Estamos convencidos de que hay que hacer una reforma de la seguridad social, es otro de los temas en que estamos conceptualmente de acuerdo. Estamos estudiando el anteproyecto que se nos presentó hace unos días. Nuestro equipo de técnicos está trabajando y hemos invitado a otros expertos a que nos asesoren también. Todo indica que así, como estamos, no podemos seguir y hay que hacer algo. También lo vemos como una forma de buscar eficiencia en las empresas. El otro tema es la inserción internacional. Estamos de acuerdo en que Uruguay tiene que salir y abrirse al mundo y negociar en las mejores condiciones que pueda, por supuesto contemplando los rubros que haya que atender. El contrabando y el informalismo es otro de los temas que nos preocupa mucho y que también se explicitó en la recorrida que acabamos de hacer por la frontera.
Diego Battiste
Preocupa la brecha cambiaria con Argentina y Brasil.

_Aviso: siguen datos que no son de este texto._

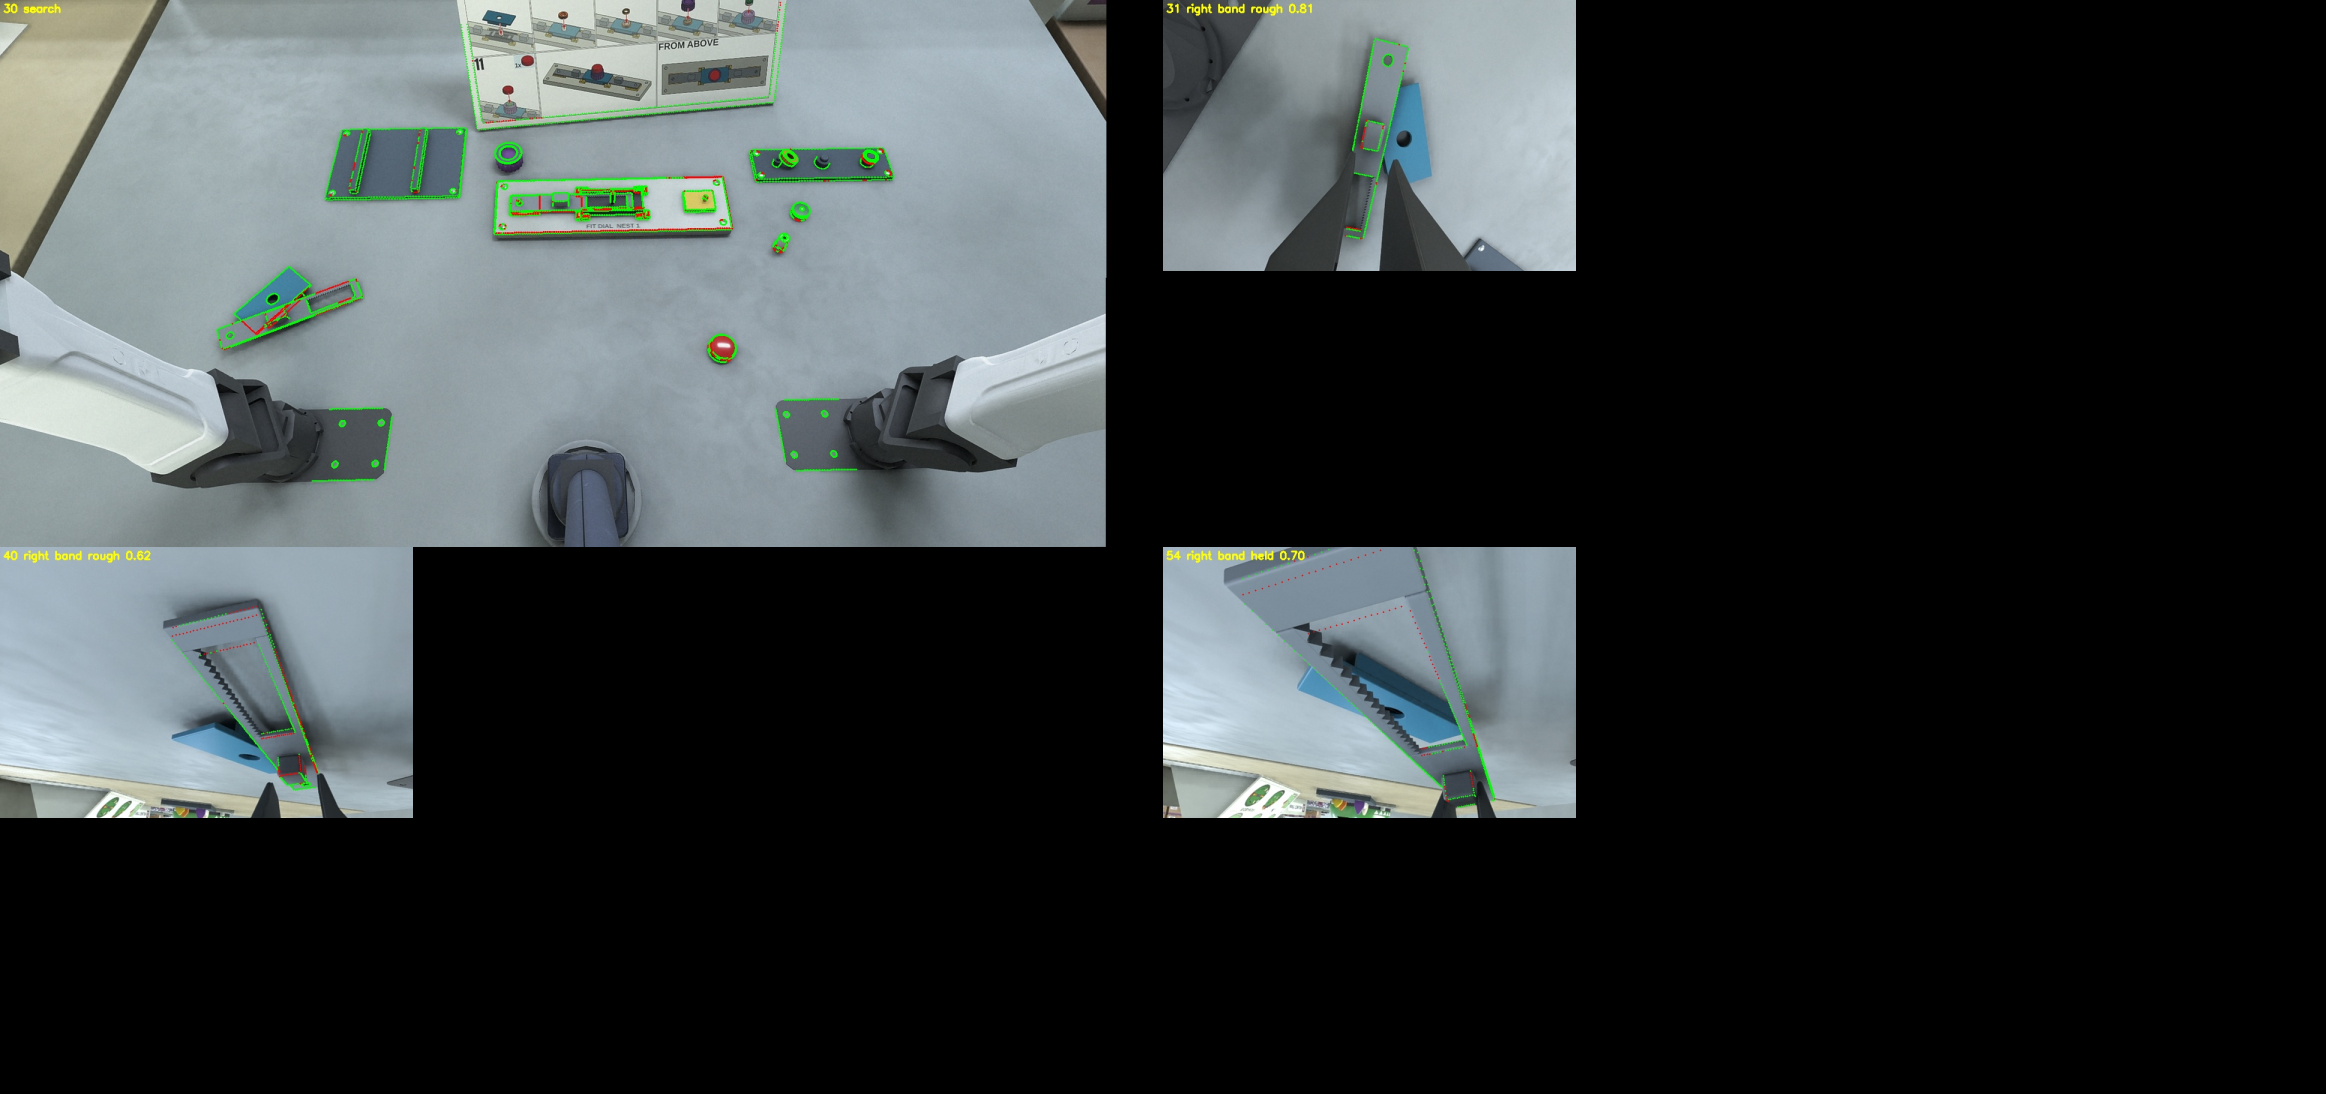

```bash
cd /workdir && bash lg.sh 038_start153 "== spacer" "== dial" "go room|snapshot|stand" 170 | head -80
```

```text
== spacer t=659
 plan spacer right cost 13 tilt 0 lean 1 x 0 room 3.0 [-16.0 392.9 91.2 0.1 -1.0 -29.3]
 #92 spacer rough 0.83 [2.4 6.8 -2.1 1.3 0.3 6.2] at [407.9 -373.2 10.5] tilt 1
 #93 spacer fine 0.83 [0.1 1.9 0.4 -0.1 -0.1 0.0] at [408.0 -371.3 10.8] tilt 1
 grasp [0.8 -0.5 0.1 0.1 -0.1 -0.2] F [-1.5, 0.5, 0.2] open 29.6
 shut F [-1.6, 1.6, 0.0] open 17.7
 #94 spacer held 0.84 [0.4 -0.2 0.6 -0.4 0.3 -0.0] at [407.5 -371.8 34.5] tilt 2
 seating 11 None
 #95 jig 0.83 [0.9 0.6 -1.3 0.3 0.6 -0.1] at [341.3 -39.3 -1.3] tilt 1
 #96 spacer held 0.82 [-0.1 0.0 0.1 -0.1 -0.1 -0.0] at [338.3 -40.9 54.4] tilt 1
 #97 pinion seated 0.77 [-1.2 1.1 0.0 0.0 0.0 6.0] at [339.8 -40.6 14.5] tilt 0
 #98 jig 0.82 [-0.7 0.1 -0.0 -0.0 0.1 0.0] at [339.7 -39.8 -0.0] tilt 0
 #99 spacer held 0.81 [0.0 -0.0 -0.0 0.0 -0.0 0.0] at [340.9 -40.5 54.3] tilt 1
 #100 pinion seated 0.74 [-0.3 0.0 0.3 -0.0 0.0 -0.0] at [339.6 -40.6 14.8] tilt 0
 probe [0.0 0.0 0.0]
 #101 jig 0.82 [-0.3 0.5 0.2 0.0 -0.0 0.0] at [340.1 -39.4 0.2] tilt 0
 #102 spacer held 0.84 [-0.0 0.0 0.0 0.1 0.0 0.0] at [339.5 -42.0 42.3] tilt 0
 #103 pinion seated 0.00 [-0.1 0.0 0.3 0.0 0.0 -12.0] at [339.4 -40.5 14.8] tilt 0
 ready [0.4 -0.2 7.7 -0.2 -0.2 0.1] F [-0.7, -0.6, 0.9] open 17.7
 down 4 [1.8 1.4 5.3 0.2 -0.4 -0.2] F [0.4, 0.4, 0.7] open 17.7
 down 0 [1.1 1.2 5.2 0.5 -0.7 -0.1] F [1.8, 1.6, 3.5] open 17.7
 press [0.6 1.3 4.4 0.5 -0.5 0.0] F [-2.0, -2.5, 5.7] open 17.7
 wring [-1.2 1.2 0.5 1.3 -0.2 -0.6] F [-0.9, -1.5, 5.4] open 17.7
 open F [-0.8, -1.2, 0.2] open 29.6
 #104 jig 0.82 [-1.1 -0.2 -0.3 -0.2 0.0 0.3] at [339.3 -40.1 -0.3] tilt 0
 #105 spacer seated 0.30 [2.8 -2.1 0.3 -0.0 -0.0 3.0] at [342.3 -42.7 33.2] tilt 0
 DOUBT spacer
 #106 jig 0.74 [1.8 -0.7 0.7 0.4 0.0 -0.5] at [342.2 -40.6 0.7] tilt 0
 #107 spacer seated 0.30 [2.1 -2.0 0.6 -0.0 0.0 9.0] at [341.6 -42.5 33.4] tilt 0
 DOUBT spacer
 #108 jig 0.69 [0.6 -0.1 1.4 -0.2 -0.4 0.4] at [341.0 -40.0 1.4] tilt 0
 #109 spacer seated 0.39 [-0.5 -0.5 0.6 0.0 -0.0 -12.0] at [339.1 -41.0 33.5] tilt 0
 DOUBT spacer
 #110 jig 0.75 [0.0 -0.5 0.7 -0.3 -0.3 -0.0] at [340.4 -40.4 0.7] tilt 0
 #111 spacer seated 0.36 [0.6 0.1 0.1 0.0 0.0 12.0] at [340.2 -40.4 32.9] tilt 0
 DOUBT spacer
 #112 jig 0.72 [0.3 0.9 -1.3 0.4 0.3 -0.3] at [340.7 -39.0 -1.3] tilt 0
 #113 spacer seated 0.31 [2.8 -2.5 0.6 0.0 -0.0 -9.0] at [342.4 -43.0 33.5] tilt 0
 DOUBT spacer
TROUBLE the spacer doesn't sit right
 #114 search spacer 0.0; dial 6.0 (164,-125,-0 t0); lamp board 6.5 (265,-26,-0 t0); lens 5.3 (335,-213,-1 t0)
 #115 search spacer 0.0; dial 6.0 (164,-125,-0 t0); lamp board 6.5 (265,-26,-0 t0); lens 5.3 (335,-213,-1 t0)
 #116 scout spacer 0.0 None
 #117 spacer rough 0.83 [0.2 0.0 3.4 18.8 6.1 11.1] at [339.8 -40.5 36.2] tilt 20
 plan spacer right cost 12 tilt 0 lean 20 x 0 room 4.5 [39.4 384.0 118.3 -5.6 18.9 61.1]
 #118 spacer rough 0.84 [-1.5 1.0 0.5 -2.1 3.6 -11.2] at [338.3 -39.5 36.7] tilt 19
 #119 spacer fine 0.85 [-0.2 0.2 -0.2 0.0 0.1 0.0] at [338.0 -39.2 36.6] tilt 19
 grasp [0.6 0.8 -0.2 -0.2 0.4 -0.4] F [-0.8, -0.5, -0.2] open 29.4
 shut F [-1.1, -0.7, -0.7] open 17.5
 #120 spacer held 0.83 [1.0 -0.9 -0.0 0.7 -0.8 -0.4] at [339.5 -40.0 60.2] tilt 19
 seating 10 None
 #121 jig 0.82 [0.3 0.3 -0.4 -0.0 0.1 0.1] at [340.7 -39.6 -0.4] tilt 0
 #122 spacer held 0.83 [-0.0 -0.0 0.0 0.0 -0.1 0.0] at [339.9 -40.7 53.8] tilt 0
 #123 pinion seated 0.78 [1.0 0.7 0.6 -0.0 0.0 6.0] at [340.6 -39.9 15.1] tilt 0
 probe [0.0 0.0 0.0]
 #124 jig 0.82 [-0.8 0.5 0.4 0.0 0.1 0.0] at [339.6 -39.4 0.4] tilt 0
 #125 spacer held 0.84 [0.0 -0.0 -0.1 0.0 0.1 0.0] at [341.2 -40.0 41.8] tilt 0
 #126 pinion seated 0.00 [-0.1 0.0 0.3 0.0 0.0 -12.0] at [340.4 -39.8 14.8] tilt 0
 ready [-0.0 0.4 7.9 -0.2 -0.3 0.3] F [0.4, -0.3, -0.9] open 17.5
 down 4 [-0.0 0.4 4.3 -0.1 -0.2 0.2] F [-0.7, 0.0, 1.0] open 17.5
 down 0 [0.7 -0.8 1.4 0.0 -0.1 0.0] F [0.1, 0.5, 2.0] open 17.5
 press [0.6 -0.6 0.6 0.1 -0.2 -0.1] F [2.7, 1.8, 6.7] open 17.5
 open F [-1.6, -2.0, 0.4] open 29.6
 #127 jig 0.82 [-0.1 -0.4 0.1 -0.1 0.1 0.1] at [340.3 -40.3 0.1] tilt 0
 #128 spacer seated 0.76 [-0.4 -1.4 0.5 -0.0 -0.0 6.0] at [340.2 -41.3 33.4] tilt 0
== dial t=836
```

La Cámara de Comercio no quedó del todo conforme con el proyecto que remitió el Poder Ejecutivo para levantar las observaciones de la OIT. Particularmente, insisten con la necesidad de que las negociaciones salariales sean bipartitas y no tripartitas, como ocurre hoy. ¿Cómo ve este tema?
Durante 10 años hemos expresado nuestra posición al respecto; entendemos que se está avanzando. Podemos tener alguna discrepancia pero hay mucho diálogo y eso nos permite acercarnos más en algunos puntos que podemos estar en desacuerdo, pero sí reconocemos que hay un avance. De eso no tenemos ninguna duda. Nosotros pedíamos la negociación bipartita como lo planteamos en su momento, pero estamos en camino. Tratemos de ver en lo que estamos de acuerdo. Yo siempre trato de ver el vaso medio lleno y no el vacío. Estamos trabajando bien; hay que dar tiempo a que las cosas maduren.
¿Cómo definiría al empresario uruguayo? Hay un sector de la sociedad que lo mira con cierto recelo.
Siempre trato de destacar y posicionar la imagen del empresario uruguayo, que es muy bueno, muy creativo, y que ha sabido sortear situaciones muy complejas en el pasado. El empresario se ha comportado muy bien. No nos olvidemos que tuvimos dos años muy difíciles para todo el comercio y el empresario se ha comportado de forma excepcional, trabajando, entendiendo la problemática, discutiendo, planteando situaciones. No es que no se haya quejado pero, ante una situación difícil, lo que hizo fue arremangarse y trabajar con las autoridades en todos los rubros. Es muy importante destacar la calidad del empresariado uruguayo. Sin empresas no hay trabajo, y eso hay que valorarlo. El empresario muchas veces está mal visto o es criticado. No digo que no haya cosas que se hayan hecho mal, pero eso no representa al empresariado uruguayo. El empresario es una persona seria, firme, concreta, convencida de lo que hace, consustanciada con su país, con su gente, y muy solidaria.
Algunas cifras
Señal de alerta
Durante el segundo trimestre (abril-junio), la actividad del sector comercio y servicios cayó 5,3% en su volumen de ventas, según la última encuesta de la gremial. Se trató el primer descenso desde el segundo trimestre de 2021, en plena pandemia. En 11 de 15 rubros se registró una contracción.
-5,3% cayó la venta en los supermercados en abril-junio. En los dos trimestres anteriores, este rubro había registrados tasas (leves) de crecimiento en su actividad.
-9,6% es la baja que acumula el dólar este año. Un tipo de cambio más bajo suele jugar a favor del sector comercial, ya que la mayoría de sus bienes son importados.